Vor mehr als 50 Jahren wurde der Auenwald im Gebiet Hinter Leitschach bei Erstfeld durch den Bau des Reussdammes von der natürlichen Dynamik der Reuss abgeschnitten. Mit dem Revitalisierungsprojekt Hinter Leitschach wurde dieser unnatürliche Zustand so weit wie möglich wieder rückgängig gemacht und wertvolle Auenlebensräume für einheimische Tiere und Pflanzen geschaffen.
Ein natürlicher Auenwald ist nicht statisch, sondern unterliegt einem ständigen Wandel. Dadurch bildet sich ein Mosaik mit vielfältigen Lebensräumen für Tiere und Pflanzen. Ein natürlicher Auenwald wird regelmässig durchflutet. Es wechseln sich nasse und trockene, nährstoffreiche und -arme Zonen ab. Unbewachsene Bereiche und solche mit krautiger oder verholzter Vegetation liegen unmittelbar nebeneinander.
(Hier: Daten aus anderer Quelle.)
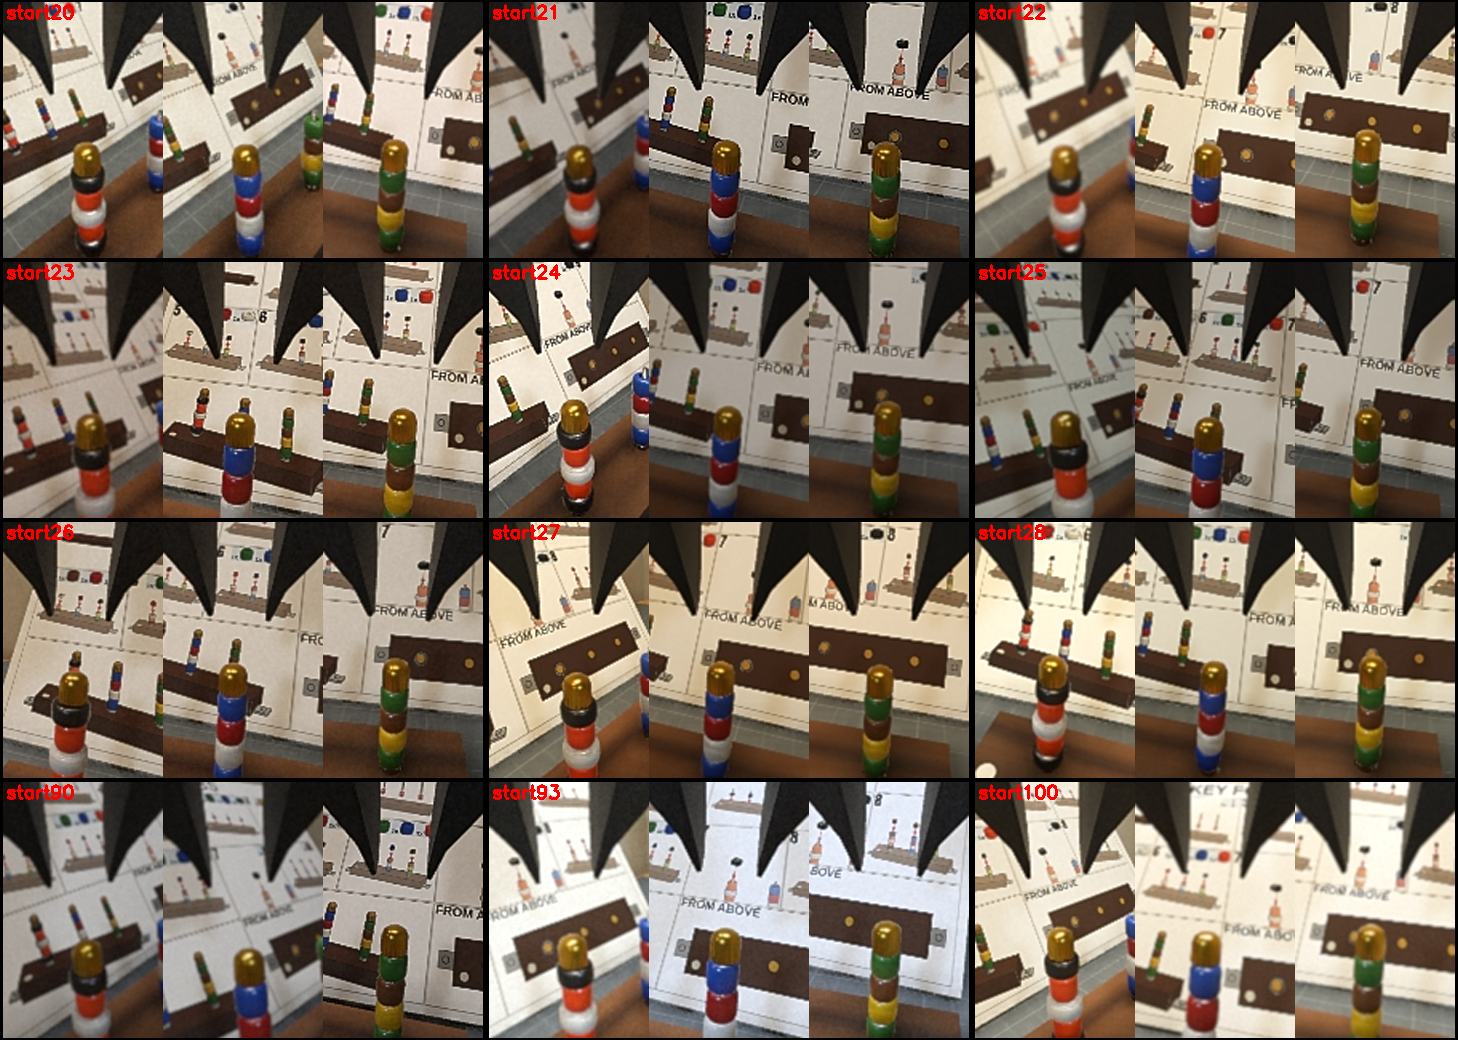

Holz, das eingeschwemmt wird oder von abgestorben Bäumen stammt, bleibt im und am Gewässer liegen. Ziel der Revitalisierung am Hinter Leitschach ist es, diese Dynamik in der verbliebenen Aue wieder zuzulassen und so der Aue neues Leben einzuhauchen.
Damit der Auenwald von der Reuss wieder durchflossen werden kann, wurde der alte Damm rückversetzt und ein Seitengerinne mit Verbindung zur Reuss gebaut. Um gezielte Überflutungsbereiche zu fördern und dynamische Prozesse zu initiieren, wurden an zwei Stellen punktuelle Dammdurchstiche erstellt. Für eine optimale Wasserführung und Anströmung wurden strömungslenkende Elemente in der Reuss und im Seitengerinne angelegt. Dabei wurde mit möglichst naturnahen Verbauungen (Holzkästen) gearbeitet, was dem Auencharakter gerecht wird.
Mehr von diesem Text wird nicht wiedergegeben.